Pesta Gol di Laga Perdana: Amerika Serikat Siap Bersaing di Panggung Elite Piala Dunia 2026?
Baca dalam 60 detik
- Timnas AS menghancurkan Paraguay 4-1 pada laga pembuka Grup D Piala Dunia 2026, mencatat kemenangan dengan selisih tiga gol pertama sejak 1930.
- Di bawah arahan Mauricio Pochettino, AS menampilkan sepak bola menekan dan agresif yang menandai transformasi taktik dan mentalitas, didukung 17 pemain dari liga top Eropa.
- Kemenangan ini membangkitkan antusiasme publik tuan rumah, namun cedera ringan Christian Pulisic menjadi catatan penting menjelang laga melawan Turki dan Australia.

Tim nasional Amerika Serikat membuka perjalanan mereka di Piala Dunia 2026 dengan kemenangan meyakinkan 4-1 atas Paraguay, Sabtu (13/6) waktu setempat. Dalam laga yang berlangsung di Los Angeles, tiga gol tercipta di babak pertama sebelum Gio Reyna menutup pesta dengan gol keempat di masa injury time. Hasil ini langsung menepis keraguan akan kesiapan AS sebagai tuan rumah sekaligus menegaskan ambisi mereka untuk bersaing di level tertinggi.
Penampilan AS di babak pertama sungguh dominan. Mereka menguasai 71 persen penguasaan bola dan melancarkan serangan demi serangan yang membuat pertahanan Paraguay kewalahan. Folarin Balogun menjadi bintang dengan dua gol, sementara Christian Pulisic menyumbang assist sebelum ditarik keluar saat jeda karena cedera betis ringan. Pelatih Mauricio Pochettino mengonfirmasi langkah itu sebagai tindakan pencegahan, dan berharap Pulisic bisa tampil pada laga berikutnya.

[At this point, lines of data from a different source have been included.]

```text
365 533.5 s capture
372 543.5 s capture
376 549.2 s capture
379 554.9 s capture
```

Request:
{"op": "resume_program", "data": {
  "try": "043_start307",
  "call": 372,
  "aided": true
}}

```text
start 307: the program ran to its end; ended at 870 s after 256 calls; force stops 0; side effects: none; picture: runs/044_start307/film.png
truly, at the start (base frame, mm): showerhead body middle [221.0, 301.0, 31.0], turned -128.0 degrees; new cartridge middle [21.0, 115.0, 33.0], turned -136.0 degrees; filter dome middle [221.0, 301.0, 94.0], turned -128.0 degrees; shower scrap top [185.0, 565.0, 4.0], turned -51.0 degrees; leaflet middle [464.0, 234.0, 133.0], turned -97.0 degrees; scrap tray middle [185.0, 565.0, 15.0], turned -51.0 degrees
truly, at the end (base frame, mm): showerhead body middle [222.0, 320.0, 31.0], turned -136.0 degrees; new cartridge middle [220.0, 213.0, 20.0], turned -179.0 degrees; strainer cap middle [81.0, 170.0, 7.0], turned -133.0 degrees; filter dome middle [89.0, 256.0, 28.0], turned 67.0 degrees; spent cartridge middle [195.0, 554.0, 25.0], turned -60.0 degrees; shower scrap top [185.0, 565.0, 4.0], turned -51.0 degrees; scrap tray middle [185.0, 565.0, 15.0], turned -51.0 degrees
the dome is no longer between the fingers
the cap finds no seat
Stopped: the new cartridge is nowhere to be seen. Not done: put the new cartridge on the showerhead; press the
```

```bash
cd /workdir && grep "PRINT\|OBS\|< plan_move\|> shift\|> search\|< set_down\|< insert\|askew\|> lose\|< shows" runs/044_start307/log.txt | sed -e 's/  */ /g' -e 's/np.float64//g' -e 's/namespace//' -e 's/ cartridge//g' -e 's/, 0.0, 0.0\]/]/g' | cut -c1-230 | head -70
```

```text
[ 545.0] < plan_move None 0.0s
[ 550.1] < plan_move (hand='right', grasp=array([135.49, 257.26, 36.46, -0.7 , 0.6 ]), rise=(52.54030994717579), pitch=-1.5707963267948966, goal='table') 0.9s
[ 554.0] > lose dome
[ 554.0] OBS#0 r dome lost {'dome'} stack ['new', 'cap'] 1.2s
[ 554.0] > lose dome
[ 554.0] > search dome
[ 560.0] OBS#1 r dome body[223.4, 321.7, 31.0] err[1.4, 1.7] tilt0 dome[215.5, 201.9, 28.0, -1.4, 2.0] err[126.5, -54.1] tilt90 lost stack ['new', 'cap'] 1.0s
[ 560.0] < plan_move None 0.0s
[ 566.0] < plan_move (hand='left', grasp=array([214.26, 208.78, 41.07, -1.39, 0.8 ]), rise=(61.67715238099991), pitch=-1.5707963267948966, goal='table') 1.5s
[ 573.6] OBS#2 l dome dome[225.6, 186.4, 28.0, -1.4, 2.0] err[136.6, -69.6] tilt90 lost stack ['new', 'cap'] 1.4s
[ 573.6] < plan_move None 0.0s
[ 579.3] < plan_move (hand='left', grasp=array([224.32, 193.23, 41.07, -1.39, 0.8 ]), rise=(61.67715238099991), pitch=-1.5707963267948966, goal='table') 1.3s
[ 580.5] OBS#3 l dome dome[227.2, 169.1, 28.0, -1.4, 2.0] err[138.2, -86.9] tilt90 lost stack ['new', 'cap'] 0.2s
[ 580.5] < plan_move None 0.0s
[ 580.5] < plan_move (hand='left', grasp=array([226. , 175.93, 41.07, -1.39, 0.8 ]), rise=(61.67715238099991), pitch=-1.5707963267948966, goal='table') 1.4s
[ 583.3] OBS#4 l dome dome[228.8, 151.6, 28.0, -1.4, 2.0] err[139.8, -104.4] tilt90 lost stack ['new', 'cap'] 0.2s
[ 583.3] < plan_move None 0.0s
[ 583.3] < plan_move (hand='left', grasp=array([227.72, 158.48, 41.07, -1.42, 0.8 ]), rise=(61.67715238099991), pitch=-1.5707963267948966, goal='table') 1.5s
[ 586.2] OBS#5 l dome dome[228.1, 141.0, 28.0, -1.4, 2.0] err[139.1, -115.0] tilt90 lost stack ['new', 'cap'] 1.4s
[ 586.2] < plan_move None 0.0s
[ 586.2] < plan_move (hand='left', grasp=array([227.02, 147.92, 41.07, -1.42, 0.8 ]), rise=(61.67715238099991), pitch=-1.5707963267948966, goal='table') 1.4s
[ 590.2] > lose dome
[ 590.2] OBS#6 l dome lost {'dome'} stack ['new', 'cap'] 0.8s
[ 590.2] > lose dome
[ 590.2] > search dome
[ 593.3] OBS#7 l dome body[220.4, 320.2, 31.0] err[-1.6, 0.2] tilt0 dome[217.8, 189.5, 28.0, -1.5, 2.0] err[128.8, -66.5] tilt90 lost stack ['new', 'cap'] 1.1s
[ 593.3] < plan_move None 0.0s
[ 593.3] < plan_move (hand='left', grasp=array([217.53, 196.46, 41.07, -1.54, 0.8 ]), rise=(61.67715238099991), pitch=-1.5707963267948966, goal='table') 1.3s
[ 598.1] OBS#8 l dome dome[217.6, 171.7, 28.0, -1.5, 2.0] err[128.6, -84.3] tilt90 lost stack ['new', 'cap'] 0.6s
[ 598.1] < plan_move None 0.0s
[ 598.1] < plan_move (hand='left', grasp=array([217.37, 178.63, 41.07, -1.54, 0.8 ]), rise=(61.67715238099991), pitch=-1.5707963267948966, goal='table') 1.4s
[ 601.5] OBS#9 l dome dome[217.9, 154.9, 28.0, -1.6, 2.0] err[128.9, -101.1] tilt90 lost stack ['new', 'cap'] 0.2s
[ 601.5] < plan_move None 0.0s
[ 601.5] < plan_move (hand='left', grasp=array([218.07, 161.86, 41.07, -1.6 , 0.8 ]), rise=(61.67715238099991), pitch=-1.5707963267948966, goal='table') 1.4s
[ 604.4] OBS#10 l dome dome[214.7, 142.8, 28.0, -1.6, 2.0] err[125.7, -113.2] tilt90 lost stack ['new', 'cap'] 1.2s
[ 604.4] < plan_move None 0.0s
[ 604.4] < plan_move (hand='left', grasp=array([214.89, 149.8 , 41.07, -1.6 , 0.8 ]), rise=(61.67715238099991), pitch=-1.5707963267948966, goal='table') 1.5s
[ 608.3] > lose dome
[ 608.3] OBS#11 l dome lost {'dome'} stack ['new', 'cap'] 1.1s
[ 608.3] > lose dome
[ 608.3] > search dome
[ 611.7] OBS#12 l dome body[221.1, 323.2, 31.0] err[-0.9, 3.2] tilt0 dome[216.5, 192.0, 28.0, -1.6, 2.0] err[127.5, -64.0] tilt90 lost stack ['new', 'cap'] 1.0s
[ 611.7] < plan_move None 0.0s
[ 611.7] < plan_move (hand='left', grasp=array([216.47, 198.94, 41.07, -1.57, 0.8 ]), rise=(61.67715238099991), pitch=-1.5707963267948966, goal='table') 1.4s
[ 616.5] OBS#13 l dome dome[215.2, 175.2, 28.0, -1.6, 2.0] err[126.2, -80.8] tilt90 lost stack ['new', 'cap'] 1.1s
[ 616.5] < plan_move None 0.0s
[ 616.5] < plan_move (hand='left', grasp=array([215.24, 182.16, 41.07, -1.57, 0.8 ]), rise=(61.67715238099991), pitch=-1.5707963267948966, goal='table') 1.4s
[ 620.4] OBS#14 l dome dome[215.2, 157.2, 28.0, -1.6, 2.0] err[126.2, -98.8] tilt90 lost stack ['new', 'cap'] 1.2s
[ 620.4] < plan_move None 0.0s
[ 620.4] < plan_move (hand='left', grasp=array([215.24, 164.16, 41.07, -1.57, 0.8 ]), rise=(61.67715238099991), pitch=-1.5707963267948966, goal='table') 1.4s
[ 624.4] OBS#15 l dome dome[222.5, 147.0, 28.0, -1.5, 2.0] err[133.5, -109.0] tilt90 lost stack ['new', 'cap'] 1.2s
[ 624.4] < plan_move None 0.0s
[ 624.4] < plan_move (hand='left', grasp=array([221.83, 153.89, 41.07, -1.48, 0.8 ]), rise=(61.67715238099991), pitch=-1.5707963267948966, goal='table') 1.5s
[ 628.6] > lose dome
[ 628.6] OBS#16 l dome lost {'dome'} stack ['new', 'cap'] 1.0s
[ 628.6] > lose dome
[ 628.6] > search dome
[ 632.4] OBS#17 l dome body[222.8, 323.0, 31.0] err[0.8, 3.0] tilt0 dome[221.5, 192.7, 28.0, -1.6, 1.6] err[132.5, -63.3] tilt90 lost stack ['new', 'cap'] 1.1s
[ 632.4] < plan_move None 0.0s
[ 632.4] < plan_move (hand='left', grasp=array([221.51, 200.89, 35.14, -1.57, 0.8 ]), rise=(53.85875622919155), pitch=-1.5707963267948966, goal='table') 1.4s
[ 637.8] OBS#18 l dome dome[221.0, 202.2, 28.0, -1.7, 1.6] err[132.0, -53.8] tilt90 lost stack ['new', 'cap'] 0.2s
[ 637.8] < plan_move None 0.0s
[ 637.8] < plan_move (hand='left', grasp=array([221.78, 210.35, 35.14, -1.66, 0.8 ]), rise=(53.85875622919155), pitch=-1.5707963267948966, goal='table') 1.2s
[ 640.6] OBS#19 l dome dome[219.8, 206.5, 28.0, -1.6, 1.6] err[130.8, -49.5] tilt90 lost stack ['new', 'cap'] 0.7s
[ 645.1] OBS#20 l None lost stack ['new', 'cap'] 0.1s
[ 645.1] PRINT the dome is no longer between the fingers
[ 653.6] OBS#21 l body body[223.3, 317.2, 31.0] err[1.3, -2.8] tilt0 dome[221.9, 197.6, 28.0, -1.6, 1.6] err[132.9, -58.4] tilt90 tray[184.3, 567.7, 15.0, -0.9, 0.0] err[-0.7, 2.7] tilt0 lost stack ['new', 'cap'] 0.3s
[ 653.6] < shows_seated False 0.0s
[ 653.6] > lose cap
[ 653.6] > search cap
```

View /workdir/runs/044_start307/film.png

Kemenangan ini bukan sekadar angka. Ini adalah pernyataan bahwa AS telah berevolusi di bawah Pochettino, yang ditunjuk 20 bulan lalu untuk membawa tim ini melampaui batas tradisional mereka โ lolos dari fase grup namun jarang melangkah lebih jauh. Mantan kiper AS Tony Meola menilai timnya kini jauh lebih mapan. "Kami memiliki pemain yang bermain di seluruh dunia, liga yang luar biasa, dan fasilitas yang digunakan dunia. Semua itu hanya mimpi beberapa tahun lalu, sekarang kami adalah negara sepak bola," ujarnya.
Namun, euforia ini tidak membuat Pochettino lengah. Pelatih asal Argentina itu mengingatkan bahwa belum ada yang dimenangkan. "Kami tahu di dunia olahraga, saat Anda tampil baik dan meraih hasil, semua orang berpikir tentang kesuksesan dan berusaha menyanjung Anda. Tapi saat kalah, itu bencana," katanya. Ia menegaskan bahwa status sebagai kejutan turnamen baru pantas jika AS mampu menembus semifinal atau perempat final.
Bagi penggemar sepak bola Indonesia, perkembangan AS ini menarik untuk dicermati. Dengan persiapan yang matang dan dukungan penuh sebagai tuan rumah, AS bisa menjadi tolok ukur bagi negara-negara yang ingin membangun sepak bola dari akar rumput. Investasi pada infrastruktur, pengembangan pemain muda, dan pelatih top seperti Pochettino adalah resep yang mulai membuahkan hasil. Pertanyaannya, apakah AS mampu mempertahankan performa ini dan menjadi kekuatan baru yang disegani di panggung global? Jawabannya akan terjawab dalam laga-laga berikutnya.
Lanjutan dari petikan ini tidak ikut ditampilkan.